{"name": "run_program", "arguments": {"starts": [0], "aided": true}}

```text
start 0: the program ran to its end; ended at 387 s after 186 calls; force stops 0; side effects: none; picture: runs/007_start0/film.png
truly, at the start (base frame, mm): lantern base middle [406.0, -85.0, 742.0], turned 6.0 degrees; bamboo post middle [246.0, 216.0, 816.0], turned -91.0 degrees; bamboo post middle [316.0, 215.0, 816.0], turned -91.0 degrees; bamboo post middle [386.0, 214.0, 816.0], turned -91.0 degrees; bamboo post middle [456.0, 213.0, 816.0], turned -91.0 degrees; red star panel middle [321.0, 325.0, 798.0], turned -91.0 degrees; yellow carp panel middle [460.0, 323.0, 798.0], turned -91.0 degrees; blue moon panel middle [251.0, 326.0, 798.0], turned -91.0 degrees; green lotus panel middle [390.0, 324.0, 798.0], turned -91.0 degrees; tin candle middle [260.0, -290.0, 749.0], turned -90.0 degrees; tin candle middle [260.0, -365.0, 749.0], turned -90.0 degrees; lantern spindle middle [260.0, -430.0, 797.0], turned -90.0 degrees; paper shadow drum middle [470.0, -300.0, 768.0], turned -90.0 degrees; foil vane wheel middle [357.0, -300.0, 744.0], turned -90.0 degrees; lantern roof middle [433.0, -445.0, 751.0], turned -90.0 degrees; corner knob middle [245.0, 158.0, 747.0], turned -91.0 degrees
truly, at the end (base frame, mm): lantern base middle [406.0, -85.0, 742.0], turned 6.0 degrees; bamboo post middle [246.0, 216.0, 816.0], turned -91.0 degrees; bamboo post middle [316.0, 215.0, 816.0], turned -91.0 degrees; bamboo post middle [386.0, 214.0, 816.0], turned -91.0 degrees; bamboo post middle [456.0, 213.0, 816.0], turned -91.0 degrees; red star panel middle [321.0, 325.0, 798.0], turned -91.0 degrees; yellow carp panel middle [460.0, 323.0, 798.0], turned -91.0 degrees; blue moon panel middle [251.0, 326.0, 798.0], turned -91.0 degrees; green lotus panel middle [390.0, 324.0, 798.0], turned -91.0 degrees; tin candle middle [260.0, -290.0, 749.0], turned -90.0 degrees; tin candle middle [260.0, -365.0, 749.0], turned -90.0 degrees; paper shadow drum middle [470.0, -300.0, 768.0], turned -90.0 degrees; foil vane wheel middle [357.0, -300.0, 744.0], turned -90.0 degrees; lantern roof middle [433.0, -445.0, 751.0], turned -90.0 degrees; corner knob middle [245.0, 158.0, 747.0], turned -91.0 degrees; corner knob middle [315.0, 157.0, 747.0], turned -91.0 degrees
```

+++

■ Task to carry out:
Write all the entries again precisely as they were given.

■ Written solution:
{"name": "run_program", "arguments": {"starts": [0], "aided": true}}

```text
start 0: the program ran to its end; ended at 387 s after 186 calls; force stops 0; side effects: none; picture: runs/007_start0/film.png
truly, at the start (base frame, mm): lantern base middle [406.0, -85.0, 742.0], turned 6.0 degrees; bamboo post middle [246.0, 216.0, 816.0], turned -91.0 degrees; bamboo post middle [316.0, 215.0, 816.0], turned -91.0 degrees; bamboo post middle [386.0, 214.0, 816.0], turned -91.0 degrees; bamboo post middle [456.0, 213.0, 816.0], turned -91.0 degrees; red star panel middle [321.0, 325.0, 798.0], turned -91.0 degrees; yellow carp panel middle [460.0, 323.0, 798.0], turned -91.0 degrees; blue moon panel middle [251.0, 326.0, 798.0], turned -91.0 degrees; green lotus panel middle [390.0, 324.0, 798.0], turned -91.0 degrees; tin candle middle [260.0, -290.0, 749.0], turned -90.0 degrees; tin candle middle [260.0, -365.0, 749.0], turned -90.0 degrees; lantern spindle middle [260.0, -430.0, 797.0], turned -90.0 degrees; paper shadow drum middle [470.0, -300.0, 768.0], turned -90.0 degrees; foil vane wheel middle [357.0, -300.0, 744.0], turned -90.0 degrees; lantern roof middle [433.0, -445.0, 751.0], turned -90.0 degrees; corner knob middle [245.0, 158.0, 747.0], turned -91.0 degrees
truly, at the end (base frame, mm): lantern base middle [406.0, -85.0, 742.0], turned 6.0 degrees; bamboo post middle [246.0, 216.0, 816.0], turned -91.0 degrees; bamboo post middle [316.0, 215.0, 816.0], turned -91.0 degrees; bamboo post middle [386.0, 214.0, 816.0], turned -91.0 degrees; bamboo post middle [456.0, 213.0, 816.0], turned -91.0 degrees; red star panel middle [321.0, 325.0, 798.0], turned -91.0 degrees; yellow carp panel middle [460.0, 323.0, 798.0], turned -91.0 degrees; blue moon panel middle [251.0, 326.0, 798.0], turned -91.0 degrees; green lotus panel middle [390.0, 324.0, 798.0], turned -91.0 degrees; tin candle middle [260.0, -290.0, 749.0], turned -90.0 degrees; tin candle middle [260.0, -365.0, 749.0], turned -90.0 degrees; paper shadow drum middle [470.0, -300.0, 768.0], turned -90.0 degrees; foil vane wheel middle [357.0, -300.0, 744.0], turned -90.0 degrees; lantern roof middle [433.0, -445.0, 751.0], turned -90.0 degrees; corner knob middle [245.0, 158.0, 747.0], turned -91.0 degrees; corner knob middle [315.0, 157.0, 747.0], turned -91.0 degrees
```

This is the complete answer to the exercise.